Changes Proposed at Planning Board to Commercial Zoning

The planning department is in the very early stages of creating a Commercial Performance Zone (CPZ) that would replace the existing Route 102 and Route 28 Performance Overlay Zones and subsume the current C-I and C-II commercial districts into this new zone. As proposed, the CPZ would be adopted as an Innovative Land Use Control under New Hampshire RSA 674:21. If approved, planning waivers for projects in the CPZ would evaluated by the Planning Board instead of the Zoning Board of Adjustment (ZBA).

Town Planner Colleen Mailloux introduced an initial draft of the proposal at a recent Planning Board meeting.

According to Mailloux, “The CPZ would incorporate many of the same, or stricter, standards of the old overlay district, but would allow for additional flexibility for allowed uses in the Route 102 and Route 28 corridors.” That flexibility comes in the form of lattitude given to the Planning Board to review waivers in the context of the entire project on the proposed site. No changes are proposed to the Conservation Overlay District rules, so those rules would still apply for any properties in the CPZ.
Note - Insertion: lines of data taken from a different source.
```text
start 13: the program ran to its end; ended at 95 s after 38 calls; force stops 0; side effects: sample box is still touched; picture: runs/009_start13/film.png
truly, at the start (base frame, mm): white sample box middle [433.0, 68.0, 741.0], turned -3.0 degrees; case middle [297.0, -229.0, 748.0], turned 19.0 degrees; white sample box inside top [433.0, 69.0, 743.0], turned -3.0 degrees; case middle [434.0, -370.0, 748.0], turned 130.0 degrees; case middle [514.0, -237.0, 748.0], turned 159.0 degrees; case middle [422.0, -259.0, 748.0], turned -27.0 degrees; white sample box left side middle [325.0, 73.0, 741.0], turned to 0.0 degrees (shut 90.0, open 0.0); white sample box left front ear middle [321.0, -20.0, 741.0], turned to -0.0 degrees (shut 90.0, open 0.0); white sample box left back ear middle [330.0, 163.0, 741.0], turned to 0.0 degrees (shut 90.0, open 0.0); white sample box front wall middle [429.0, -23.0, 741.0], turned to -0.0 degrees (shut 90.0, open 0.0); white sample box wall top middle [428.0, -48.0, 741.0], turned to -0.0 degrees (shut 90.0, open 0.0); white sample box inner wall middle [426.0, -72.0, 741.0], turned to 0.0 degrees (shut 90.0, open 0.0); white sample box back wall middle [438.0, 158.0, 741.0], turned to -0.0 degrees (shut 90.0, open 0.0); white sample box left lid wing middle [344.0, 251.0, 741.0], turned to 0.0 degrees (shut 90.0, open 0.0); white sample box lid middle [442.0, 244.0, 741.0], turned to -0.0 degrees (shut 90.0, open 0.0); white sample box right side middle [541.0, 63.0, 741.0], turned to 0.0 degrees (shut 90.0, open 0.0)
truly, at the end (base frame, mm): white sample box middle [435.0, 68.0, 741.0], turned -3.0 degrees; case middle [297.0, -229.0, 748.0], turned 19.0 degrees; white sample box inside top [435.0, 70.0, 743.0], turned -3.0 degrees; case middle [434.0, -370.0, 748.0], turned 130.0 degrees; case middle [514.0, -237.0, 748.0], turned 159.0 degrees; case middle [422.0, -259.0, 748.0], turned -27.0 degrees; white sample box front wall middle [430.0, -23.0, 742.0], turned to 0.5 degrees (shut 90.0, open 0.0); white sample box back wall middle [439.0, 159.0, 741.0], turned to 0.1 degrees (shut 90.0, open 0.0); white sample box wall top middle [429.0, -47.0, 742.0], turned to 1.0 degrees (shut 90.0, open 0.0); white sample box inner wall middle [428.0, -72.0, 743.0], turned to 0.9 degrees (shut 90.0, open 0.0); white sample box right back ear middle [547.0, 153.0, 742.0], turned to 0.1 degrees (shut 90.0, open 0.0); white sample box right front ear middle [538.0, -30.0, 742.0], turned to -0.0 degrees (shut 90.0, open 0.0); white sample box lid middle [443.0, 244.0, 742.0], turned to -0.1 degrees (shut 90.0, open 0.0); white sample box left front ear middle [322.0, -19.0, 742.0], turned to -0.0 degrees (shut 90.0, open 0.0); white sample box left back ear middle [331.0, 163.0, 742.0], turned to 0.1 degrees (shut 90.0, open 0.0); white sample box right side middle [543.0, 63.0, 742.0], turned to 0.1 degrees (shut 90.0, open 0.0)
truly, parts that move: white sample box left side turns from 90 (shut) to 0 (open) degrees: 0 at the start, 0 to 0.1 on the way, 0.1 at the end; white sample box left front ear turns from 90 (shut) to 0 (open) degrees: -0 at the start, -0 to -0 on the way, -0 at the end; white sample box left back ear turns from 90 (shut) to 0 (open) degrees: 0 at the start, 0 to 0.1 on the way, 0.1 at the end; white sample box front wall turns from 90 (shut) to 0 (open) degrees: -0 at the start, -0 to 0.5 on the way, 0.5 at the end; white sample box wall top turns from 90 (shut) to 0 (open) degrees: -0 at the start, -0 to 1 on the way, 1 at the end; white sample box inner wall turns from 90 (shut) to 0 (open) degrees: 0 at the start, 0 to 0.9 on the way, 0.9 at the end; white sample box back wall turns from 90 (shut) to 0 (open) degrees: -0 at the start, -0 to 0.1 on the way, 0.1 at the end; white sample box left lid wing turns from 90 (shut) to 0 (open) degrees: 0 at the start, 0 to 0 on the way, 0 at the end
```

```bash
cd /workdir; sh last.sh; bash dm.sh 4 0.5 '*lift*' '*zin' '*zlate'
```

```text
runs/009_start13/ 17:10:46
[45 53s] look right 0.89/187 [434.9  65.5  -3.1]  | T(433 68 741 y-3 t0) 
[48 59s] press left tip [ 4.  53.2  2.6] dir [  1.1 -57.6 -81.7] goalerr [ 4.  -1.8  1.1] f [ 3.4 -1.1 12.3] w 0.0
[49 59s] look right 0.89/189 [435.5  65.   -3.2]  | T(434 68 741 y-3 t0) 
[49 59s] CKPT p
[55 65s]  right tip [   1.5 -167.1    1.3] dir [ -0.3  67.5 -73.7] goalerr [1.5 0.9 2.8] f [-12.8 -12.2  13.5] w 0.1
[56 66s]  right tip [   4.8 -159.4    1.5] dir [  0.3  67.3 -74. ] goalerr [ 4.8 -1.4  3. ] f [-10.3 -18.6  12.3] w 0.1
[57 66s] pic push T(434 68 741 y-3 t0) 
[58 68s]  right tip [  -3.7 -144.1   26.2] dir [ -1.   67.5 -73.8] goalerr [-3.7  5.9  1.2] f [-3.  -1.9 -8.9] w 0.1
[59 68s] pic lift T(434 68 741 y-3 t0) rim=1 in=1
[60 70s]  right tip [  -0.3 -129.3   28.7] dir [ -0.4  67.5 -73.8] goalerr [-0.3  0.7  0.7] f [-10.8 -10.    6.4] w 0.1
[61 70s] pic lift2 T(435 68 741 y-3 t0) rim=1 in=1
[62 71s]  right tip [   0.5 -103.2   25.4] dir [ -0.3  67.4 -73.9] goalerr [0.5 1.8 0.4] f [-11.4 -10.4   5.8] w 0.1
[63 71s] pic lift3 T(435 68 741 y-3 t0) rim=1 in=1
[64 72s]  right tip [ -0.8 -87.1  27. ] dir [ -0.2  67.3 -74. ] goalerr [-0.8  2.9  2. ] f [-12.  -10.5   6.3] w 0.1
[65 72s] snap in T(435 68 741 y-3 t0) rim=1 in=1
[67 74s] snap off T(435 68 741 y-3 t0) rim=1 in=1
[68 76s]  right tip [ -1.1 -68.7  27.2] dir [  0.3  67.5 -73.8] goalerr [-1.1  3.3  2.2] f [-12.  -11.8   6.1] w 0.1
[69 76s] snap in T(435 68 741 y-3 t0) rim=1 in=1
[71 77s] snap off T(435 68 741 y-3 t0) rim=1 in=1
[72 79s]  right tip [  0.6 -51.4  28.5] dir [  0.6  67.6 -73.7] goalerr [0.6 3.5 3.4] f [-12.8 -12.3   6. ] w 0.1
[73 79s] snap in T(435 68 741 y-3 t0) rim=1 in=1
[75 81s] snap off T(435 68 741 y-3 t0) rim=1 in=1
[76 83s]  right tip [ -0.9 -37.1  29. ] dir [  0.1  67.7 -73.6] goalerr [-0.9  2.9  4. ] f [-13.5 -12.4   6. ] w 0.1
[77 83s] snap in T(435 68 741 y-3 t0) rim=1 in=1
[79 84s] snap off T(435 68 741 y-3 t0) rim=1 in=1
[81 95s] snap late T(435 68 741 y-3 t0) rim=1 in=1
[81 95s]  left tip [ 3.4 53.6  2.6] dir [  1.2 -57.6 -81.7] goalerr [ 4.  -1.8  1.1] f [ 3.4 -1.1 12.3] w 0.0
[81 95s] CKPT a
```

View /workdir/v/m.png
She stressed that the goal of the CPZ is to simplify regulations and provide consistency in zoning in commercial areas. Currently, the zoning map of Londonderry shows many areas where C-I zoned parcels are mixed in with C-II zoned parcels. The CPZ would put all C-I and C-II parcels under the CPZ regulation.

Mailloux summarized the differences between the new CPZ and current regulation for C-1 and C-II zoned properties in regards to the existing Route 102 and Route 28 Performance Overlay Zones. The most substantial differences relate to size of buildings that would be allowed in the CPZ zone. The maximum building height would be reduced to 45 feet from 50 feet under current regulations. However, the maximum footprint allowed for a building as a percentage of the total property size would no longer be capped at 25%. Maillhoux pointed out that while the footprint could be larger, the regulations limiting the amount of impervious surface, required road setbacks and necessary vegetation would remain in place limiting the practical footprint.

Planning Board members expressed concern that if they granted a specific waiver for one development they would be obligated to allow it for all other developments. Maillhoux assured them that this typically would not be the case. If there were substantive differences between projects because the Planning Board would be reviewing waivers in the content of that specific project, these would not set precedents.

In the coming months, the Planning Department will continue to get input from the Planning Board. There will be public information sessions and discussions with affected property owners. After collecting this input, the Planning Department will prepare final language for consideration by the Planning Board which will hold a formal public hearing. The Planning Board would then make a recommendation to the Town Council which will ultimately vote to approve or reject the new zone.